Par acte de commissaire de justice en date du 22 octobre 2025, M. [V] [B] et Mme [C] [W] en leur qualité de représentants légaux de [L] [B] ont fait assigner la société Pacifica, assureur de l’automobiliste, devant le juge des référés du tribunal judiciaire de Saint-Etienne, afin d’obtenir la désignation d’un expert et le versement d’une provision.
Par acte de commissaire de justice en date du 22 octobre 2025, M. [V] [B] et Mme [C] [W] en leur qualité de représentants légaux de M. [L] [B] ont procédé à l’appel en cause de la CPAM de la Loire.
L’affaire est retenue à l’audience du 4 décembre 2026.
Les requérants sollicitent la désignation d’un expert et la condamnation de Pacifica à leur payer la somme provisionnelle de 2 500 euros à valoir sur leur préjudice définitif, outre celle de 1 200 euros sur le fondement des dispositions de l’article 700 du Code de procédure civile, ainsi qu’aux entiers dépens. Ils demandent également que la consignation soit mise à la charge de la défenderesse.
Ils exposent que :
— Le certificat médical établi le 12 juillet 2024 mentionne une fracture du tibia, un déplacement du péroné et un état post-traumatique justifiant une ITT de 30 jours à compter du 17 juillet 2024,
— Une expertise des préjudices corporels et psychologiques de M. [L] [B] permettrait de faire valoir ses droits légitimes,
— [Localité 10] égard aux séquelles de M. [L] [B], il convient d’accorder une provision complémentaire de 2 500 euros,
— La SA Pacifica a refusé la désignation d’un expert judiciaire pour réaliser l’expertise amiable et a invité les demandeurs à se faire assister par leur médecin ce qui aurait entrainé des frais non pris en charge.

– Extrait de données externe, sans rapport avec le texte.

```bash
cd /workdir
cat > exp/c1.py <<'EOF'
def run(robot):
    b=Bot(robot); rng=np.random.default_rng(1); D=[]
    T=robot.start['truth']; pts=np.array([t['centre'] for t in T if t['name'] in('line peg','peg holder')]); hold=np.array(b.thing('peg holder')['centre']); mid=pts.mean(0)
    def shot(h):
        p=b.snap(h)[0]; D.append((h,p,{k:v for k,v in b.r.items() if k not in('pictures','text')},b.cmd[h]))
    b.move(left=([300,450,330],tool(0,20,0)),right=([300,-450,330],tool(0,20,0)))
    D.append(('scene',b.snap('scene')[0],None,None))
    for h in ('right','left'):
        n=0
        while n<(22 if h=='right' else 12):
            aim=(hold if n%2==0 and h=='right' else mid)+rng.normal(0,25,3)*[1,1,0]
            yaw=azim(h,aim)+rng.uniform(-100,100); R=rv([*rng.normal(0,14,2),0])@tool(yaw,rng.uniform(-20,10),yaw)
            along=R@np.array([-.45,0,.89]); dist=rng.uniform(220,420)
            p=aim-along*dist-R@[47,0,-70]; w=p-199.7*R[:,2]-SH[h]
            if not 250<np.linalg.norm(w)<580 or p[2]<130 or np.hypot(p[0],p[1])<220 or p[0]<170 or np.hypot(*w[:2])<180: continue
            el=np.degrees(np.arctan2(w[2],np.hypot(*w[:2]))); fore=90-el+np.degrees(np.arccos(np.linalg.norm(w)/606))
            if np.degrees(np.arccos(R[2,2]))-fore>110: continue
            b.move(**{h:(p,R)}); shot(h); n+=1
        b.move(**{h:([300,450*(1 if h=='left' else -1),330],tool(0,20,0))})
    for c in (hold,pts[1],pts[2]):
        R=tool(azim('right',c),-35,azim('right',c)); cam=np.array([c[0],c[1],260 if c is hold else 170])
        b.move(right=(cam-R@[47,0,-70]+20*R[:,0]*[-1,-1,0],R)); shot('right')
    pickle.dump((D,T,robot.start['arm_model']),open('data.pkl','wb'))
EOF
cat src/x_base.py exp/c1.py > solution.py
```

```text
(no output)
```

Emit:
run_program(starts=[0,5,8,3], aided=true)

La SA Pacifica formule protestations et réserves d’usage quant à la mesure d’instruction sollicitée, et indique qu’elle accepte de verser une provision complémentaire d’un montant de 2 500 euros. Elle sollicite de voir débouter les requérants de leurs demandes portant sur la consignation, les frais irrépétibles de l’article 700 du Code de procédure civile et les dépens.
Elle ne s’oppose pas à la demande d’expertise mais demande que la provision à valoir sur les honoraires de l’expert soit mise à la charge exclusive des demandeurs, ces derniers ayant refusé l’expertise médicale amiable. Pour les mêmes raisons, la SA Pacifica sollicite le rejet de la demande formulée au titre de l’article 700 du Code de procédure civile et des dépens.
La CPAM de la Loire, régulièrement citée par voie électronique, ne comparait pas.
MOTIFS DE LA DECISION
Aux termes de l’article 145 du code de procédure civile, s’il existe un motif légitime de conserver ou d’établir avant tout procès la preuve de faits dont pourrait dépendre la solution d’un litige, les mesures d’instruction légalement admissibles peuvent être ordonnées à la demande de tout intéressé, sur requête ou en référé.
En l’espèce, selon le certificat médical du 12 juillet 2024, l’examen clinique de [L] [B] a montré une fracture du tibia et un déplacement du péroné ainsi qu’un état post-traumatique entraînant une ITT de 30 jours. D’après le certificat médical du 11 avril 2025, l’état de la victime est consolidé.
Les représentants légaux de [L] [B] justifient ainsi d’un motif légitime à obtenir la désignation d’un expert chargé de constater de façon contradictoire les lésions alléguées et d’évaluer les conséquences médico-légales de l’accident dont a été victime leur fils le 5 juin
2024.
Il convient en conséquence d’ordonner une expertise, à charge pour les demandeurs, qui la sollicitent, de faire l’avance des frais.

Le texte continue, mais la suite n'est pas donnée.